3. Number of Experts Used to Establish the Ground Truth for the Test Set and Qualifications of Those Experts

• Number of Experts: Not applicable. Ground truth, in the sense of expert consensus on clinical findings, is not established for this type of mechanical testing. The "ground truth" for the mechanical tests would be the accepted parameters defined by the ASTM standards.
• Qualifications of Experts: Not applicable.

4. Adjudication Method for the Test Set

• Adjudication Method: Not applicable. There is no clinical test set requiring adjudication in this 510(k) submission.

5. Multi-Reader Multi-Case (MRMC) Comparative Effectiveness Study

• MRMC Study: No, an MRMC comparative effectiveness study was not done. This device is a shoulder prosthesis, and this type of study is typically performed for diagnostic devices (e.g., AI for radiology interpretation).
• Effect Size: Not applicable as no MRMC study was performed.

6. Standalone Performance Study (Algorithm Only Without Human-in-the-Loop Performance)

• Standalone Performance Study: Not applicable. This device is a physical shoulder prosthesis, not a software algorithm.

7. Type of Ground Truth Used

• Type of Ground Truth: For the mechanical performance "testing," the "ground truth" is defined by the established ASTM (American Society for Testing and Materials) standards (ASTM F1738-05, ASTM F1829-98, and ASTM F2028-05). Compliance with these standards demonstrates acceptable mechanical properties and material performance.

8. Sample Size for the Training Set

• Sample Size for Training Set: Not applicable. There is no "training set" in the context of a physical medical device like a shoulder prosthesis. The design and manufacturing processes are developed through engineering and materials science, not machine learning training.

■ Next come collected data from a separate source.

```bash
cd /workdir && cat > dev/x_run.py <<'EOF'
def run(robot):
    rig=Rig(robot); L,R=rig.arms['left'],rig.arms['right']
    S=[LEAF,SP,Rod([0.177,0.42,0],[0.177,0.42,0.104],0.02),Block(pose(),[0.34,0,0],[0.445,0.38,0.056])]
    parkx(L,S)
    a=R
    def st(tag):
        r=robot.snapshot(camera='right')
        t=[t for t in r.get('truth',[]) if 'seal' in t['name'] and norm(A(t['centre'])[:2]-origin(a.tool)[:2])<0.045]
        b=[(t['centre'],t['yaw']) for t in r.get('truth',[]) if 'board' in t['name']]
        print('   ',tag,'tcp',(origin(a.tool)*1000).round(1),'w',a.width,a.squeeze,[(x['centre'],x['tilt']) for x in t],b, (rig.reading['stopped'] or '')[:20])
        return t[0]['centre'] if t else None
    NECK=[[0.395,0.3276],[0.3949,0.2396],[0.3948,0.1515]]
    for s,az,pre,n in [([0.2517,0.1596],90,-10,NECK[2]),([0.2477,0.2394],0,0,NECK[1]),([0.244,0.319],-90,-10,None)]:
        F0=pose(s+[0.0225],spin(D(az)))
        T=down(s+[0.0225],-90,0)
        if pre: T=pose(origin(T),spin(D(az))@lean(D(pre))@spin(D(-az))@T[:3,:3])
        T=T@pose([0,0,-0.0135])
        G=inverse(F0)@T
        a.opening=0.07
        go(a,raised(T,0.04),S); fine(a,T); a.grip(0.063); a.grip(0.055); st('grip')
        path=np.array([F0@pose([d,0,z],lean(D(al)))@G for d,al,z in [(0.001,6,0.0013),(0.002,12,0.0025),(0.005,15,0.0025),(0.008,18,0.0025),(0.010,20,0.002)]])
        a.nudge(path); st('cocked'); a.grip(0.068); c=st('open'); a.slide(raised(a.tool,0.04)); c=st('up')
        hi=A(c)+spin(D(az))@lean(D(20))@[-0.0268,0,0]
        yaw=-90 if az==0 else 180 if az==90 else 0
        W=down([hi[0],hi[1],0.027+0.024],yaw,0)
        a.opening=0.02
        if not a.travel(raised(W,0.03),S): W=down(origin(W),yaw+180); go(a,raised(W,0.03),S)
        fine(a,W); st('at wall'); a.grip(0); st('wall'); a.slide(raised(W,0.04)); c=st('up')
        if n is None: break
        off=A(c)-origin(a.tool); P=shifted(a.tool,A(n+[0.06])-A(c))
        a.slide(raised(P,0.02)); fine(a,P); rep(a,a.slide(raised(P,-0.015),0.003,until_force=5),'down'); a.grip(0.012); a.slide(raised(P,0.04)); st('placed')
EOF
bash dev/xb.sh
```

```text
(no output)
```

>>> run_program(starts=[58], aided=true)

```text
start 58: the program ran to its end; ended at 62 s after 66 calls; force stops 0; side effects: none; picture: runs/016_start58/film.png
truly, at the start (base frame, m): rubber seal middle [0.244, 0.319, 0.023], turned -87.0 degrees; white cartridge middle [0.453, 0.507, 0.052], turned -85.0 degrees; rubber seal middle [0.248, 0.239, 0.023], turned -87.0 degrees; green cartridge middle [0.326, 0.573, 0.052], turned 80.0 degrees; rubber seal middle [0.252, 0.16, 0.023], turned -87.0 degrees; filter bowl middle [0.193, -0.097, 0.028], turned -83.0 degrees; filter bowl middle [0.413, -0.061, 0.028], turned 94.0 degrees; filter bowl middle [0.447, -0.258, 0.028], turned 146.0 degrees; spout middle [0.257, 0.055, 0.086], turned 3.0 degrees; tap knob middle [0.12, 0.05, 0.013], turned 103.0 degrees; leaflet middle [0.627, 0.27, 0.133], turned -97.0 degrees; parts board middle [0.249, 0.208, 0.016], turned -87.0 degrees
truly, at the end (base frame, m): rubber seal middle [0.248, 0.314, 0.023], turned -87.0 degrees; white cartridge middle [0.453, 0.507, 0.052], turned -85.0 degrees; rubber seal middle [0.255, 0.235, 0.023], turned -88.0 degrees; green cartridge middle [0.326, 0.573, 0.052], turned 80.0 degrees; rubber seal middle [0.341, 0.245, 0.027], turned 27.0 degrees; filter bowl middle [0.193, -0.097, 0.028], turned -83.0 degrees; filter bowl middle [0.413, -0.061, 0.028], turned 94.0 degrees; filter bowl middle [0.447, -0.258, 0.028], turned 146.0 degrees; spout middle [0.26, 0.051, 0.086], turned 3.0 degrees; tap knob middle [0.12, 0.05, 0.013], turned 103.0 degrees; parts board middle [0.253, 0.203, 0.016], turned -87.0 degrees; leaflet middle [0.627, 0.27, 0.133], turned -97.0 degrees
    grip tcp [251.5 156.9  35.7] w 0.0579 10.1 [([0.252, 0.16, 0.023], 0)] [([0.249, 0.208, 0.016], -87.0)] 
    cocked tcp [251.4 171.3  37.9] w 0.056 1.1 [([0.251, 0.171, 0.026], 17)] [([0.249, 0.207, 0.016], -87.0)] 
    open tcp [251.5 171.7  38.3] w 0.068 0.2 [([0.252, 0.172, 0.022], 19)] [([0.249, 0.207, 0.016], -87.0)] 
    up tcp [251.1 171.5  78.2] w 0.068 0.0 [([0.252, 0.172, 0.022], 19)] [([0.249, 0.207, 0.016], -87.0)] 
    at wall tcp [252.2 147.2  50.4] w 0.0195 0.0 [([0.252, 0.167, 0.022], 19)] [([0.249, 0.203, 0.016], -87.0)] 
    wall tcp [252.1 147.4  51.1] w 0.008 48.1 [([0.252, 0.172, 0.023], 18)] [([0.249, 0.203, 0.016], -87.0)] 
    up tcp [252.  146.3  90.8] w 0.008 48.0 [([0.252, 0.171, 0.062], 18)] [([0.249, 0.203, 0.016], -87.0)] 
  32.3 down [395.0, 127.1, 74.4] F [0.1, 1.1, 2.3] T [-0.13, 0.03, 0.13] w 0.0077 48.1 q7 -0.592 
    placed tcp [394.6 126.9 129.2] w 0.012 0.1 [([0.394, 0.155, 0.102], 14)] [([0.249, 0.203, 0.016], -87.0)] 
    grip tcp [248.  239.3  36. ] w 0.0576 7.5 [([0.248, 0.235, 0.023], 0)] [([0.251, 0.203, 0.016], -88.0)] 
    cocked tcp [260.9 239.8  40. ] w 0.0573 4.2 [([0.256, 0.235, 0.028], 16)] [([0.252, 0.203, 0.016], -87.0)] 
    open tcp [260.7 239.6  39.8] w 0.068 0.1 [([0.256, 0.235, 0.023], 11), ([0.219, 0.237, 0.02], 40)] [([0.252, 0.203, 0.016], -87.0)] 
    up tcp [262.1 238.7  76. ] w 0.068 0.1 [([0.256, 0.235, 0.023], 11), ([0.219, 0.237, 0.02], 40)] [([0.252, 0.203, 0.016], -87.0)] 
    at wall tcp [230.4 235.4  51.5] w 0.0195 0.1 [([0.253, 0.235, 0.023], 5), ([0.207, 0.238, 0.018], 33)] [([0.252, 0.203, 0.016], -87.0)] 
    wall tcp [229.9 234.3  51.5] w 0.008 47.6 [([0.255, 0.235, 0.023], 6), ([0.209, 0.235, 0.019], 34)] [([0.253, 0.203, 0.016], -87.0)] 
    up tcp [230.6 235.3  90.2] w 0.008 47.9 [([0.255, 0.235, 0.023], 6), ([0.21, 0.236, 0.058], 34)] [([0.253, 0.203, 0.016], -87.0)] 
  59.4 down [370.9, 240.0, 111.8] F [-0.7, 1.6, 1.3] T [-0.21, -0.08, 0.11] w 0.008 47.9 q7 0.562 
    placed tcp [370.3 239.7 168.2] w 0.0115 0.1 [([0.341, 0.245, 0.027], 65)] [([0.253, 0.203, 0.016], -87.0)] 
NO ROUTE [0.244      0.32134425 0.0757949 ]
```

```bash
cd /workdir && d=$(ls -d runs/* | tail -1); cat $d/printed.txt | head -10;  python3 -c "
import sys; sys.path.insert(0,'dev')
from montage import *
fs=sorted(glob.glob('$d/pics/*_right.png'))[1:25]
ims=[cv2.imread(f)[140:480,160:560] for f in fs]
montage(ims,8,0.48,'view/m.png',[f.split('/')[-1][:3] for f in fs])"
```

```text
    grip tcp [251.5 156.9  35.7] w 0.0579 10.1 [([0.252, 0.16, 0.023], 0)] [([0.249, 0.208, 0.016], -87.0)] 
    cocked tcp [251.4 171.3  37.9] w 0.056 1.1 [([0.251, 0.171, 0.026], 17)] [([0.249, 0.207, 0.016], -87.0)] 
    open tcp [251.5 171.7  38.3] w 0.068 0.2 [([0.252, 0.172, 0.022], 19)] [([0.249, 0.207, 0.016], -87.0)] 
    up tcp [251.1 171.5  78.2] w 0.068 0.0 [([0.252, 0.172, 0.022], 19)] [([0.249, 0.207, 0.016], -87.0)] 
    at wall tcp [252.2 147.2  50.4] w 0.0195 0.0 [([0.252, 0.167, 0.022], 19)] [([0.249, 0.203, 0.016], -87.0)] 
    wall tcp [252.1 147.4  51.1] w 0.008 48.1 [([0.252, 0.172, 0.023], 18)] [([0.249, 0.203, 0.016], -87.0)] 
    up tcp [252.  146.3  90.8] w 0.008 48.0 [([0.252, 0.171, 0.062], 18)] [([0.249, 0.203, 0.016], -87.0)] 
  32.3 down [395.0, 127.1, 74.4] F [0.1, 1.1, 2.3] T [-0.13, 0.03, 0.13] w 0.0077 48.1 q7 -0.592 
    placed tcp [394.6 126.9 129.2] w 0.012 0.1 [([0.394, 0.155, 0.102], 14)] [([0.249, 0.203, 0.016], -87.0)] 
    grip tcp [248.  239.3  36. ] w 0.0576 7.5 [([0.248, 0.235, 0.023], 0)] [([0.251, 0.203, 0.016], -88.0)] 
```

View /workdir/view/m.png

9. How the Ground Truth for the Training Set Was Established

• Ground Truth for Training Set: Not applicable. As there is no training set, there is no ground truth established in this manner. The "ground truth" for the device's design and material selection would be established through established engineering principles, biomechanical understanding, and regulatory requirements, which are inherent to the development of such an implant.